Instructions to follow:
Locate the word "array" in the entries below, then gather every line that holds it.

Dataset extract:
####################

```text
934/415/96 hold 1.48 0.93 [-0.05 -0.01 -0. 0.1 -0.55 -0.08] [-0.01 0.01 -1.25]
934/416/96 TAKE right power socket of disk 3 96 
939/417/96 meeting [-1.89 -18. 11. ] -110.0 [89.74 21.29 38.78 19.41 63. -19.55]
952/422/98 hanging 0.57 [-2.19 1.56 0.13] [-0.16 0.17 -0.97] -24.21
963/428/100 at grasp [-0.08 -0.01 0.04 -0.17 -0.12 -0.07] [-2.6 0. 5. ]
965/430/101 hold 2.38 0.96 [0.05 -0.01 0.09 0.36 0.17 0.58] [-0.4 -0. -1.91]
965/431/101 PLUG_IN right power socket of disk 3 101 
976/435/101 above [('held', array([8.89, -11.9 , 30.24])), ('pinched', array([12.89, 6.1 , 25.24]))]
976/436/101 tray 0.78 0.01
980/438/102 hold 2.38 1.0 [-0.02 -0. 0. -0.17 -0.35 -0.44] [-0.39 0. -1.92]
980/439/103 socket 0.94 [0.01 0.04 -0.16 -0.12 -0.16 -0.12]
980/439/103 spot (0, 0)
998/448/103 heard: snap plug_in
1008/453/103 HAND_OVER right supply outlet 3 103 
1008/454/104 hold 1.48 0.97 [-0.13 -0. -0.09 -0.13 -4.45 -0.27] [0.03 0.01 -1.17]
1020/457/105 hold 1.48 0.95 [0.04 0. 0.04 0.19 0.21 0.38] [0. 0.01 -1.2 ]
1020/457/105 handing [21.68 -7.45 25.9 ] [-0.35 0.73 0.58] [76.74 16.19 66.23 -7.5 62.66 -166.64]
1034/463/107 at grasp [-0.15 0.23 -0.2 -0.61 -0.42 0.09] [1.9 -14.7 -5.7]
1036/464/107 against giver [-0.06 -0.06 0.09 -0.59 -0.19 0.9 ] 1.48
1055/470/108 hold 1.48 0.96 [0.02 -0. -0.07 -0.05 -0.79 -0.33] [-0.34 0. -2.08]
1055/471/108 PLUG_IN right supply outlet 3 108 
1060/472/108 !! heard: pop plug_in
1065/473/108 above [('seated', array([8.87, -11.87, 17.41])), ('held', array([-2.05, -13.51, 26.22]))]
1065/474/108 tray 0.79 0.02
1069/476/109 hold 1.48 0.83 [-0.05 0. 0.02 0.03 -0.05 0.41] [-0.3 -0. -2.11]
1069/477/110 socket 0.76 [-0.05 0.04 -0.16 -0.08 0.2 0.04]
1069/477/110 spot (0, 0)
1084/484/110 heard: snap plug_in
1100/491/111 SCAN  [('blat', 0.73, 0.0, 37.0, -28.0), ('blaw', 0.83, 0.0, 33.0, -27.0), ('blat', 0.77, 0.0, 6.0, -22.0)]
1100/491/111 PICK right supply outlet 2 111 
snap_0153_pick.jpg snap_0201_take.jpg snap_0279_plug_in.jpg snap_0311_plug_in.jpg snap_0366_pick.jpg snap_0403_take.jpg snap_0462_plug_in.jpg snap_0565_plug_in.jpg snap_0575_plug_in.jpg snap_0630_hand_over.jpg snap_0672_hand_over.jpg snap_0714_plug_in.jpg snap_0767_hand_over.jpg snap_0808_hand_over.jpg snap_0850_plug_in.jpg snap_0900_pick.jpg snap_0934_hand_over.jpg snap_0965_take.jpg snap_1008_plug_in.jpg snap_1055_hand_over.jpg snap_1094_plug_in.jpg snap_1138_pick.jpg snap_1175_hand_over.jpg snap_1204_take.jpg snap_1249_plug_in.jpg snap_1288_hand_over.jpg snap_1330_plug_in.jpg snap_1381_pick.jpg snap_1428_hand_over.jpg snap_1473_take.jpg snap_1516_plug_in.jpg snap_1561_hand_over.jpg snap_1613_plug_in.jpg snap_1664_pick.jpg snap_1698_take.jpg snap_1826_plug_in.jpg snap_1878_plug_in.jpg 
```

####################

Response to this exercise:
976/435/101 above [('held', array([8.89, -11.9 , 30.24])), ('pinched', array([12.89, 6.1 , 25.24]))]
1065/473/108 above [('seated', array([8.87, -11.87, 17.41])), ('held', array([-2.05, -13.51, 26.22]))]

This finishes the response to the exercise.